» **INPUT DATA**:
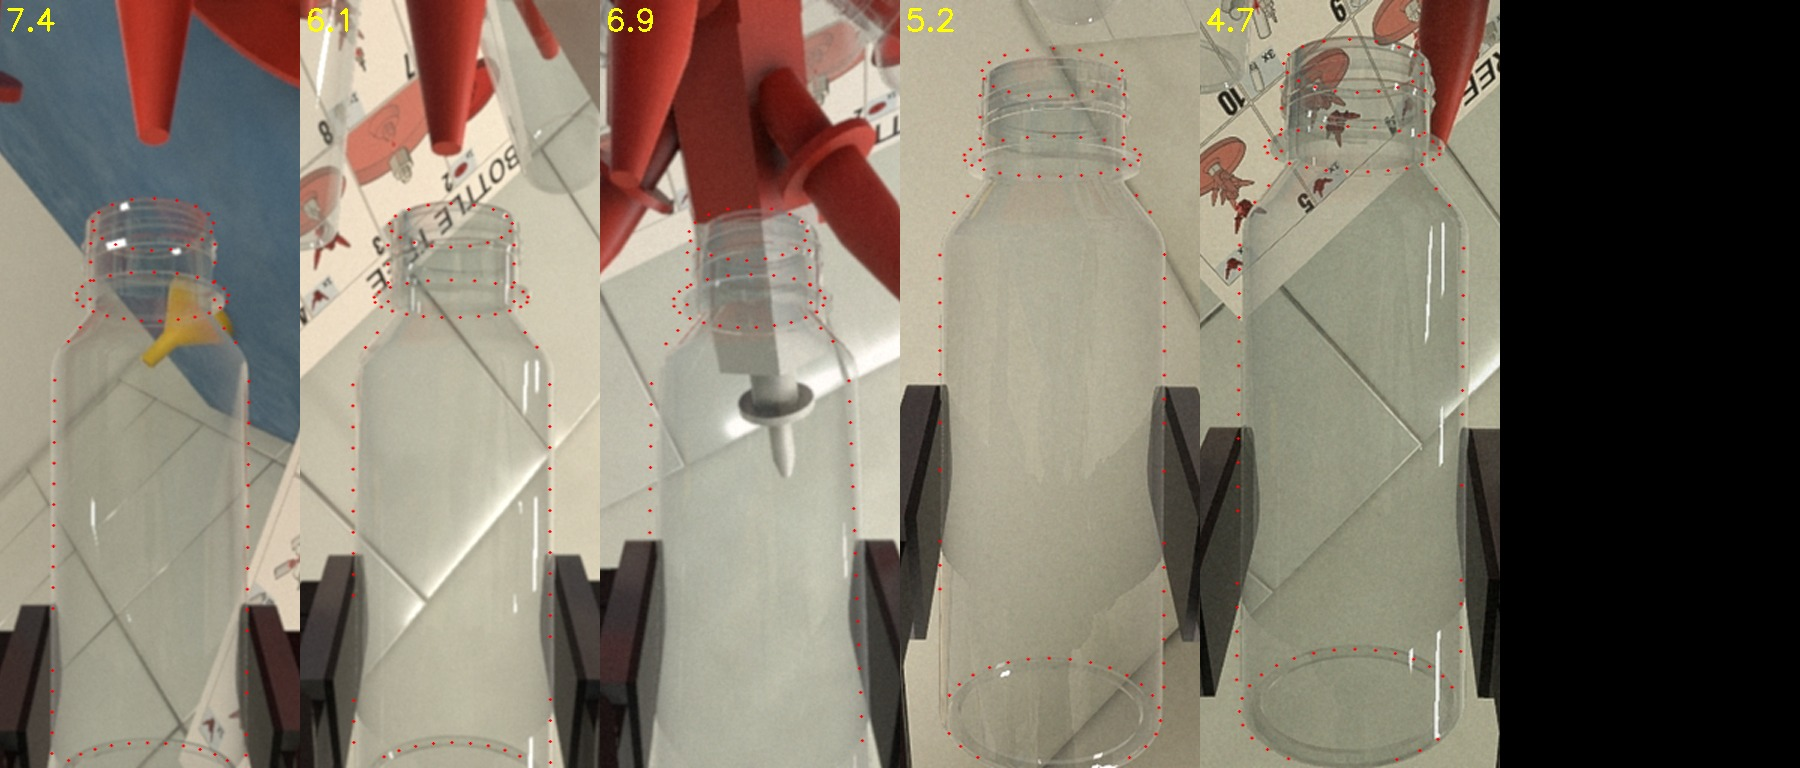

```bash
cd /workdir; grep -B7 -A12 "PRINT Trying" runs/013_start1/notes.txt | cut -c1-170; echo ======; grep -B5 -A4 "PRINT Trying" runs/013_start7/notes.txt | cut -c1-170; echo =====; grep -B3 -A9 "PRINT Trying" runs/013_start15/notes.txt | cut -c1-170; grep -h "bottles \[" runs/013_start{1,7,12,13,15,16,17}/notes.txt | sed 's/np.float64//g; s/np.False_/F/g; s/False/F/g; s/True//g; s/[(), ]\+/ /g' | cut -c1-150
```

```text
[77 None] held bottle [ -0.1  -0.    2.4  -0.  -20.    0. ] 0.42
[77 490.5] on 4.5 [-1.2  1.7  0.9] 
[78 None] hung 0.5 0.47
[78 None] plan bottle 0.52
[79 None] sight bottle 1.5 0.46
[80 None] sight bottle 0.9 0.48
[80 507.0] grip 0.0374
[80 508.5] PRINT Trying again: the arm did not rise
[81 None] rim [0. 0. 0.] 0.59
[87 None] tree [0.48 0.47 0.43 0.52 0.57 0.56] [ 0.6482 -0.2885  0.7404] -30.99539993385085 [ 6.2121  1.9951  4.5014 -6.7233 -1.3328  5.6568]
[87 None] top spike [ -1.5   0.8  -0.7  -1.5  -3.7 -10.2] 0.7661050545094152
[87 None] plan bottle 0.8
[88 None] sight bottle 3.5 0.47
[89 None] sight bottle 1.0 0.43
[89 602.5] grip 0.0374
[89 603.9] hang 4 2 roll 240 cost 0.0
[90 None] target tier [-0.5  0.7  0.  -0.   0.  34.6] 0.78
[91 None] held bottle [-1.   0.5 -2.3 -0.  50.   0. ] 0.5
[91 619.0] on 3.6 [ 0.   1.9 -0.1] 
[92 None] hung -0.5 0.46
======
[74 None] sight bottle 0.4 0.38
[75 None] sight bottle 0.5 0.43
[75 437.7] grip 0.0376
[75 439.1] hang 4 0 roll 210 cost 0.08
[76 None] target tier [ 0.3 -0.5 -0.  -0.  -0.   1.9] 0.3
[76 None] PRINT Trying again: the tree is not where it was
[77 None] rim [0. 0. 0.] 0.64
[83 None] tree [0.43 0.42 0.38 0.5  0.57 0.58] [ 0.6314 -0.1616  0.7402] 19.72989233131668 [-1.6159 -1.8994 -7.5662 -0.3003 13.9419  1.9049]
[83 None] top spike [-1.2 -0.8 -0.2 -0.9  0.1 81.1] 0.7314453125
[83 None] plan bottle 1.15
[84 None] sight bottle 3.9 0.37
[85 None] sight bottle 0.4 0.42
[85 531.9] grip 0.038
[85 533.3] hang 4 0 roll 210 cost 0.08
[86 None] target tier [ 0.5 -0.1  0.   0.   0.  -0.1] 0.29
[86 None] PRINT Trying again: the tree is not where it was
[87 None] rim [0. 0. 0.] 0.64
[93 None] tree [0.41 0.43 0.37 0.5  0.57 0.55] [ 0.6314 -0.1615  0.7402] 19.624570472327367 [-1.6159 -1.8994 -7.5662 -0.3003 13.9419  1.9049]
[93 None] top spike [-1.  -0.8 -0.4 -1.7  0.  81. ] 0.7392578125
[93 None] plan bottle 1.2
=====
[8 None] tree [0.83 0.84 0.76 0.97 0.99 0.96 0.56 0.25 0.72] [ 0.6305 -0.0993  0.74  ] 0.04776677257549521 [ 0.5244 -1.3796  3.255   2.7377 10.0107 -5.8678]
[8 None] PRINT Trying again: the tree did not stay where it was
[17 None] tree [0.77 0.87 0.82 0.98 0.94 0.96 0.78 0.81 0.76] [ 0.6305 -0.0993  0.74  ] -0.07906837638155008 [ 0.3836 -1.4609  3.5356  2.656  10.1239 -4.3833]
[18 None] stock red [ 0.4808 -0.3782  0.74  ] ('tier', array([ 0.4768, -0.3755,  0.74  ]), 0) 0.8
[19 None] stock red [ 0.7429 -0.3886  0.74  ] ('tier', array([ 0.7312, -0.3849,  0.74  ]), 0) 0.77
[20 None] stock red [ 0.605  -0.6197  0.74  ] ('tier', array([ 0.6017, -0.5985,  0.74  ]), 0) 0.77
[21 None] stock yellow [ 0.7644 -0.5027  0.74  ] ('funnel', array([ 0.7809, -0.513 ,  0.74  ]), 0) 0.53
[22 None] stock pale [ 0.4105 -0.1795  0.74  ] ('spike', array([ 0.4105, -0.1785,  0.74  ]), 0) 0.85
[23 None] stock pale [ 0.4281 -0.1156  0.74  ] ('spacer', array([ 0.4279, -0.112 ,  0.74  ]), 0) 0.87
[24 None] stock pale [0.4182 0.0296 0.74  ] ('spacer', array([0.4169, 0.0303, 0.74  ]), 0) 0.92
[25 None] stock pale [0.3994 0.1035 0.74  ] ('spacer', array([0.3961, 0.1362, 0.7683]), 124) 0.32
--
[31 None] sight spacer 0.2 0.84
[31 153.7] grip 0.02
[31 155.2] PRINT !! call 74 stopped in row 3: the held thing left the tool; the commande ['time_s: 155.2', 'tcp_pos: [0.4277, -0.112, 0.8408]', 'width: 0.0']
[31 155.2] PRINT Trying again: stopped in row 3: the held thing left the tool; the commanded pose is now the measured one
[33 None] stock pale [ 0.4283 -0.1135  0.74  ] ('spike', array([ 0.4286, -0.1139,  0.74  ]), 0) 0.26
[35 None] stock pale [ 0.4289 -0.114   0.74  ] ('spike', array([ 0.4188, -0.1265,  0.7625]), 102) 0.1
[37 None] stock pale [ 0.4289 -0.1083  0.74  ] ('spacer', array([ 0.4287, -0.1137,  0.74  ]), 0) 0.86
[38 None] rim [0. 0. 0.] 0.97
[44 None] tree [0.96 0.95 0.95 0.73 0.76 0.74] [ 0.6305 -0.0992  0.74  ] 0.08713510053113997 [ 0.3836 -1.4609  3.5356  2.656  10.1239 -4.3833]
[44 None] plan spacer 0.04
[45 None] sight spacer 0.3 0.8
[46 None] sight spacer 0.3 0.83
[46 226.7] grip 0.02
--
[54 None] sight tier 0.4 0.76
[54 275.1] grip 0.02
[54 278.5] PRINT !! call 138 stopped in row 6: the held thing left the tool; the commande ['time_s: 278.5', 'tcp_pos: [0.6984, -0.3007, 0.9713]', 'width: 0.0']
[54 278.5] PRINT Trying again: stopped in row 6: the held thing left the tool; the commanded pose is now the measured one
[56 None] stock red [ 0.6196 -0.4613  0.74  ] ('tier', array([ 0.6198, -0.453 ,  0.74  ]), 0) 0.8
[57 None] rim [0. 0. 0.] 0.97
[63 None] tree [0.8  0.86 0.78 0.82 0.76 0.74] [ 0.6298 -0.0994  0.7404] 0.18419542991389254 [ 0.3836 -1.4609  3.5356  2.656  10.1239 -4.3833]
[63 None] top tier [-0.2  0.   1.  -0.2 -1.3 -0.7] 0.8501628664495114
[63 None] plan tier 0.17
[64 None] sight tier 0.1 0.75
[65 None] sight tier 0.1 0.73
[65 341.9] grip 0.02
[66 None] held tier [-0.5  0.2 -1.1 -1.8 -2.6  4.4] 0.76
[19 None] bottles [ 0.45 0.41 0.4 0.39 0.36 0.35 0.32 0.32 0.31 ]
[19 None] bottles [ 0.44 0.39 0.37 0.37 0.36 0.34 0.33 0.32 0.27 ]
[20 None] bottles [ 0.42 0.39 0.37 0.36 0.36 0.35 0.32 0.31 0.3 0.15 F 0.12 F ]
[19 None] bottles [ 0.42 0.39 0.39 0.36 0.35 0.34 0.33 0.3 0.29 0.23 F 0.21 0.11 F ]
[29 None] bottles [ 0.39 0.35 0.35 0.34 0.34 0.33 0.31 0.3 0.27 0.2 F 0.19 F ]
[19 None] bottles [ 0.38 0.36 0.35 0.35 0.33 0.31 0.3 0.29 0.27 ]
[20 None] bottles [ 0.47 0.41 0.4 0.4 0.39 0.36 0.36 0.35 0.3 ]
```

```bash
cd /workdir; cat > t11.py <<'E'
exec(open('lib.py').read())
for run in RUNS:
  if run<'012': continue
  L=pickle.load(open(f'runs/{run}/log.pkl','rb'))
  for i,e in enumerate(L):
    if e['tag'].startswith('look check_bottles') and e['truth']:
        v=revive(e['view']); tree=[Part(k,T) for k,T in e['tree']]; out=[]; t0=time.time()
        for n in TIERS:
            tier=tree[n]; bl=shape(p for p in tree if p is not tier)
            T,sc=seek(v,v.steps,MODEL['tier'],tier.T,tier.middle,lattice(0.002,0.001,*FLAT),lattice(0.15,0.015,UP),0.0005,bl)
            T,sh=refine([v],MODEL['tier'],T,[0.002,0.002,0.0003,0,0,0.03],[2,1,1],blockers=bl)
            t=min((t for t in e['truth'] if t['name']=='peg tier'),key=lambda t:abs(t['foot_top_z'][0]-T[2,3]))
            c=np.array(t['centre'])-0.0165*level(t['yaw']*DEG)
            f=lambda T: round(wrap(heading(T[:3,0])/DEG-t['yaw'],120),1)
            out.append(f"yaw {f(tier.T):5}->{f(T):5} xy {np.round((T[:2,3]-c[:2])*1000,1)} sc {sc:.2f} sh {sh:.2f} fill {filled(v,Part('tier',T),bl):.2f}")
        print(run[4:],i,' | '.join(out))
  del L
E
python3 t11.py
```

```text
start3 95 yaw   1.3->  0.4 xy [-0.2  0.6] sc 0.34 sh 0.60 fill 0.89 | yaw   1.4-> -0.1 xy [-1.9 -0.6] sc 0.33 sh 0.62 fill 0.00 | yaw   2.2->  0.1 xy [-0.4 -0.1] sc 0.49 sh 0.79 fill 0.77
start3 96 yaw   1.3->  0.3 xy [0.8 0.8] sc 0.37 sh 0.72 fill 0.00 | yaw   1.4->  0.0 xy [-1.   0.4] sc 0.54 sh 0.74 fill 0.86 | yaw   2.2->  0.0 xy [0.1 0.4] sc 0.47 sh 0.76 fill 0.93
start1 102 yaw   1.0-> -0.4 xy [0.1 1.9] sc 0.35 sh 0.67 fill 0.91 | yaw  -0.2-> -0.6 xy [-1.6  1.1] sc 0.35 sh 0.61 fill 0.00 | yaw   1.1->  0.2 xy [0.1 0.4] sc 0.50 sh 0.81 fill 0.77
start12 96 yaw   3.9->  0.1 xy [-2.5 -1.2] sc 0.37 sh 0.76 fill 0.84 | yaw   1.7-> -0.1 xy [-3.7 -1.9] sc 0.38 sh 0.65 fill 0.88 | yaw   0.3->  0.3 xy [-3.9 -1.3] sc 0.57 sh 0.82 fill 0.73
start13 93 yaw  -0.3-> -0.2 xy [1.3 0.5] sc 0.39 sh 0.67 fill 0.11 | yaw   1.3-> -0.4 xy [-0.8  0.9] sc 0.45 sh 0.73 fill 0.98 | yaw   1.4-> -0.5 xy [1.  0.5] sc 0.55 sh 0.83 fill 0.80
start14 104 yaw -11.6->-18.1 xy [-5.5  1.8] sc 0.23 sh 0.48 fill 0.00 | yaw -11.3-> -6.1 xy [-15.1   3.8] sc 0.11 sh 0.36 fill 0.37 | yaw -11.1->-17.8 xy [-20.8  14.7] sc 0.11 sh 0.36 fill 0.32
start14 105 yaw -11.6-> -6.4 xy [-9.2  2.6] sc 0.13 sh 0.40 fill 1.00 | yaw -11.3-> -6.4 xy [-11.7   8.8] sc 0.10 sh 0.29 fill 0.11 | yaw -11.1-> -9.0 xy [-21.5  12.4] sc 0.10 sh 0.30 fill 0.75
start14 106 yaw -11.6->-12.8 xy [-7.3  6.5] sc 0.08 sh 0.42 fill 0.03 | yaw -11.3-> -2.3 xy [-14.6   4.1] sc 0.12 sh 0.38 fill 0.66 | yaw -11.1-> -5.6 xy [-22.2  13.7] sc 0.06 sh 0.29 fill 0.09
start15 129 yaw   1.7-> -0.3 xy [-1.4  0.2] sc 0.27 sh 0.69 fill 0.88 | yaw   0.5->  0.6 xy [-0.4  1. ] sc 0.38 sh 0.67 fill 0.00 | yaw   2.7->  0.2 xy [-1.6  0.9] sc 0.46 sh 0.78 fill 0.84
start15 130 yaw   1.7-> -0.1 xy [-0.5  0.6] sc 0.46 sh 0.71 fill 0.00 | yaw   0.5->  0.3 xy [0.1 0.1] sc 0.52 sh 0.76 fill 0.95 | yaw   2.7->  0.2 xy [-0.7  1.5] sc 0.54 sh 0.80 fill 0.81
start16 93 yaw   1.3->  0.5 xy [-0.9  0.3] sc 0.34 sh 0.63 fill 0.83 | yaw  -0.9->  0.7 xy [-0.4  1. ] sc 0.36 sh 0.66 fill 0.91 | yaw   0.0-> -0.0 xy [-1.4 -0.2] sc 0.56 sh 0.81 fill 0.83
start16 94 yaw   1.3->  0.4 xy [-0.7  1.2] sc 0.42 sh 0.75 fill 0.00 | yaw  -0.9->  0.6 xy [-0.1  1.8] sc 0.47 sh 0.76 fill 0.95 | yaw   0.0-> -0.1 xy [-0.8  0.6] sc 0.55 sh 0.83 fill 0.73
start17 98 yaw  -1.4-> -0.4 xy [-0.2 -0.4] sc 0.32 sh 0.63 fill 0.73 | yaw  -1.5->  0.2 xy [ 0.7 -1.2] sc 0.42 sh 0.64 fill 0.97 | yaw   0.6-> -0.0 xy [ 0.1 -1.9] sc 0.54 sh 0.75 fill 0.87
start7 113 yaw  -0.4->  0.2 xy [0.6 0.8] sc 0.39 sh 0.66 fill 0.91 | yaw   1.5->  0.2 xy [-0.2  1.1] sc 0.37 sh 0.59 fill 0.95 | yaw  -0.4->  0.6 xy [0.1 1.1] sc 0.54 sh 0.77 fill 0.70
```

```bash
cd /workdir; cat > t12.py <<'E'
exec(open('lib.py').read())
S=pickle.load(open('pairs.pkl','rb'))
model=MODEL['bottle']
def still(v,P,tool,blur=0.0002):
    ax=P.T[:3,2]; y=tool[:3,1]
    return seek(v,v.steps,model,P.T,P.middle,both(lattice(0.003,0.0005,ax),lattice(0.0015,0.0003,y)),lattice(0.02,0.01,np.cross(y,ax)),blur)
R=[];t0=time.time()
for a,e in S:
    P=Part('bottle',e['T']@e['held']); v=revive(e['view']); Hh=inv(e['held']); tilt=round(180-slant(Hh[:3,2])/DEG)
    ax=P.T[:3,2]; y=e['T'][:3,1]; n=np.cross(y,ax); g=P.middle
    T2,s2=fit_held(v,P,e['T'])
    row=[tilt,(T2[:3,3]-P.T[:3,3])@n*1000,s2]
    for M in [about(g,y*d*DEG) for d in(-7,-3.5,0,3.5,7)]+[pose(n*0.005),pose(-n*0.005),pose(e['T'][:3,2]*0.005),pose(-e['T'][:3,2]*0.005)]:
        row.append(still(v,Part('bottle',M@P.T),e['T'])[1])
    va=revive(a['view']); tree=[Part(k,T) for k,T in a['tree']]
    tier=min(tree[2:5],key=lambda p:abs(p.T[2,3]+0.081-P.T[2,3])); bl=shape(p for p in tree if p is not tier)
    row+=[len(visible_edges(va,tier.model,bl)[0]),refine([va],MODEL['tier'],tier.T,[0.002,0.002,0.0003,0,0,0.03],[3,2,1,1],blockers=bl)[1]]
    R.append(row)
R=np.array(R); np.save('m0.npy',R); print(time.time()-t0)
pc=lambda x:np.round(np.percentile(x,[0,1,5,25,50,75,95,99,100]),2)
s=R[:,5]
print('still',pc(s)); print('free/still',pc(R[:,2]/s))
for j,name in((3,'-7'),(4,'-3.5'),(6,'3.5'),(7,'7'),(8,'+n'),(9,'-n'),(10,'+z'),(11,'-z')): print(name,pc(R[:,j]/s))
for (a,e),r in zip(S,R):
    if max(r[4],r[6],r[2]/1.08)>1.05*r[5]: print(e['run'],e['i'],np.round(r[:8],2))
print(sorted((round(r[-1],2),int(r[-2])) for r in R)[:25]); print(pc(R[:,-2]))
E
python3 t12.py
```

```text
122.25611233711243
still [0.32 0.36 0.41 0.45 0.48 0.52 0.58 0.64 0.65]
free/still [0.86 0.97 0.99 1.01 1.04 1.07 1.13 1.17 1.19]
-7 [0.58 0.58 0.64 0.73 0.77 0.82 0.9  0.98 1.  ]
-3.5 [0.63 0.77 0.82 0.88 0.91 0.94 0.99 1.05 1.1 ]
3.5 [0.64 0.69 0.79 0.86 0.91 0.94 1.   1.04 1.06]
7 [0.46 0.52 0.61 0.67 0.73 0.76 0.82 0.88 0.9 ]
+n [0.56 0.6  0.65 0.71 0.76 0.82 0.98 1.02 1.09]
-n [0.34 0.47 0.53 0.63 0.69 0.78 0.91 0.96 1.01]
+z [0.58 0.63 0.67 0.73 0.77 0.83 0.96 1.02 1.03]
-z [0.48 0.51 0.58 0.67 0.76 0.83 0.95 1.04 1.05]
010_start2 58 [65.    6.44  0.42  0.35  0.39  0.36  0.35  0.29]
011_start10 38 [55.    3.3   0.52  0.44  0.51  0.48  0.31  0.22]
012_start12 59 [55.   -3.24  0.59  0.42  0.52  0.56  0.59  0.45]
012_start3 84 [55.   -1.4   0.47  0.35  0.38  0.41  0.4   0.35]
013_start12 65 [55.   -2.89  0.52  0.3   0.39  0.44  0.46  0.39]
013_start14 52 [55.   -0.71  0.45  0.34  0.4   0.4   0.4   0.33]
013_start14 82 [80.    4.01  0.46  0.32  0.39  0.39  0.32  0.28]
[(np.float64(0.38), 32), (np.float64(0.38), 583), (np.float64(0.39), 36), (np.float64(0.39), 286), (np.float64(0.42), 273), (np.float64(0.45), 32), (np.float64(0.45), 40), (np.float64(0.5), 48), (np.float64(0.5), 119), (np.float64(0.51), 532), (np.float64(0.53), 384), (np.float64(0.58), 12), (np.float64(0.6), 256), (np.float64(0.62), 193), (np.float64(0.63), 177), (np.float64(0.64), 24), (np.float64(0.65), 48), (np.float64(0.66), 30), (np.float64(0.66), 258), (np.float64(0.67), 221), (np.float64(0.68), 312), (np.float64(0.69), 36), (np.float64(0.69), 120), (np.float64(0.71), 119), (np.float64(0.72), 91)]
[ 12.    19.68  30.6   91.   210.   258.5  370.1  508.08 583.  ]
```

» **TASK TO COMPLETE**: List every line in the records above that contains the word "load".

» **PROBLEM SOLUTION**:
  L=pickle.load(open(f'runs/{run}/log.pkl','rb'))
S=pickle.load(open('pairs.pkl','rb'))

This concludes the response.